It’s the time of year many Australians look forward to – when a lump sum payment from the tax office appears in your bank account.
But it’s important to keep in mind that your tax return money isn’t ‘free’ or a ‘bonus’ from the government - it was yours all along.
And with Australians receiving an average tax return of $2112, it’s a significant amount that could play a role in creating long-term financial security.
In an ASIC MoneySmart poll, 2000 Australians were asked how they used their tax refund
. 29% per cent responded that they paid their bills, 21% saved the money, which could include being put towards a house deposit, while 16% didn’t receive a return and 13% paid off loans and credit cards.
With a windfall of funds landing in your bank account, it’s tempting to splash the cash on smashed avocado brunches, trips away, dining out, a new car, or social events.
A 3% deposit loan equates to just $12,900 in deposit for a $430,000 property
. Putting your $2000 tax return towards your home deposit means you’re well on your way to saving the deposit required. Not an amount to be sneered at!

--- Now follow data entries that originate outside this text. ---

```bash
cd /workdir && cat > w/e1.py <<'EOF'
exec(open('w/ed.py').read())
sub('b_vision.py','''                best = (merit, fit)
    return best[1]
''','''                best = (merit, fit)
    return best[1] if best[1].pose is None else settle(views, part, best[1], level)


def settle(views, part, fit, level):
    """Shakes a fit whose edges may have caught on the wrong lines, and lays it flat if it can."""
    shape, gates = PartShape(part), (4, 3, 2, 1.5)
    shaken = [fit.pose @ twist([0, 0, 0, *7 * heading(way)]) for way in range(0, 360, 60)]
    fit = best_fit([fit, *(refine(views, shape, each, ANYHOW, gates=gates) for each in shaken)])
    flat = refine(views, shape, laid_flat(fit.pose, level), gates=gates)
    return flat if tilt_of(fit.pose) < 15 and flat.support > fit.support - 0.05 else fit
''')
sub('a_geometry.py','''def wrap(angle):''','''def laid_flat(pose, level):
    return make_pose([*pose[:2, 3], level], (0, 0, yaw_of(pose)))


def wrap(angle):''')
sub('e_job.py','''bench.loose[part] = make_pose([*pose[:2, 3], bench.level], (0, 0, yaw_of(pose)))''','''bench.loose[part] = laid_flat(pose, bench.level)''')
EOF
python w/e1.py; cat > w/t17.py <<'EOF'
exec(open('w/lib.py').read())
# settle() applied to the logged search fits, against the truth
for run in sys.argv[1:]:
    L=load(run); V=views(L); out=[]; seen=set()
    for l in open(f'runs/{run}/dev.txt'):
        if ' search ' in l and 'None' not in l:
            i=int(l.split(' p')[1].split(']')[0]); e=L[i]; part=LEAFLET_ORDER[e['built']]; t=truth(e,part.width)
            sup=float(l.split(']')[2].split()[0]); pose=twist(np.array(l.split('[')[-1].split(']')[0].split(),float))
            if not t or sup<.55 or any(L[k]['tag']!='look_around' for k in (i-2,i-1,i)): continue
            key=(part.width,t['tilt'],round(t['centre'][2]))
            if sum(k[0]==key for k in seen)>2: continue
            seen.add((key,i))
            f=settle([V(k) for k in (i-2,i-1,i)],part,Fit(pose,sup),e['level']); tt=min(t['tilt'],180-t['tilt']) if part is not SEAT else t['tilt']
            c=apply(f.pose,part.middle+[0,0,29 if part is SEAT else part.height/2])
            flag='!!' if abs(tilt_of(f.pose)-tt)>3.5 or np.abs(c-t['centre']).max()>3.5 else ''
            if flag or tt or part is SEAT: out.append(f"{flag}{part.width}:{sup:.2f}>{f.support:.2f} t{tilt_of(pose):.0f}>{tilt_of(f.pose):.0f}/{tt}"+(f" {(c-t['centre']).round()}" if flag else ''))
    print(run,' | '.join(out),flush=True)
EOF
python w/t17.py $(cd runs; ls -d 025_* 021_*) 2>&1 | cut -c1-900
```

Owning a home is known as the ‘great Australian dream’ – so why is your own home so desirable? Apart from being able to decorate the way your desire, have pets and the security of knowing you won’t be kicked out of a rental, research from Swinburne University found that buying a home had substantial benefits over renting
with the main conclusion revealing that if you’re still renting by the time you hit middle age, there are higher chances you will struggle financially in retirement.
Tax return tip 1: while the amount needed for a home deposit can be hefty, putting your tax return towards your deposit may help you reach the amount required and get you into your own home sooner. Also look at lenders who offer low deposit options or off-the-plan and house and land packages, this can significantly decrease your upfront costs.
Create financial freedom
In the long term, high interest debt on credit cards and personal loans add up significantly. Furthermore if you continually need to pay off interest on personal loans, it will hamper your savings goals.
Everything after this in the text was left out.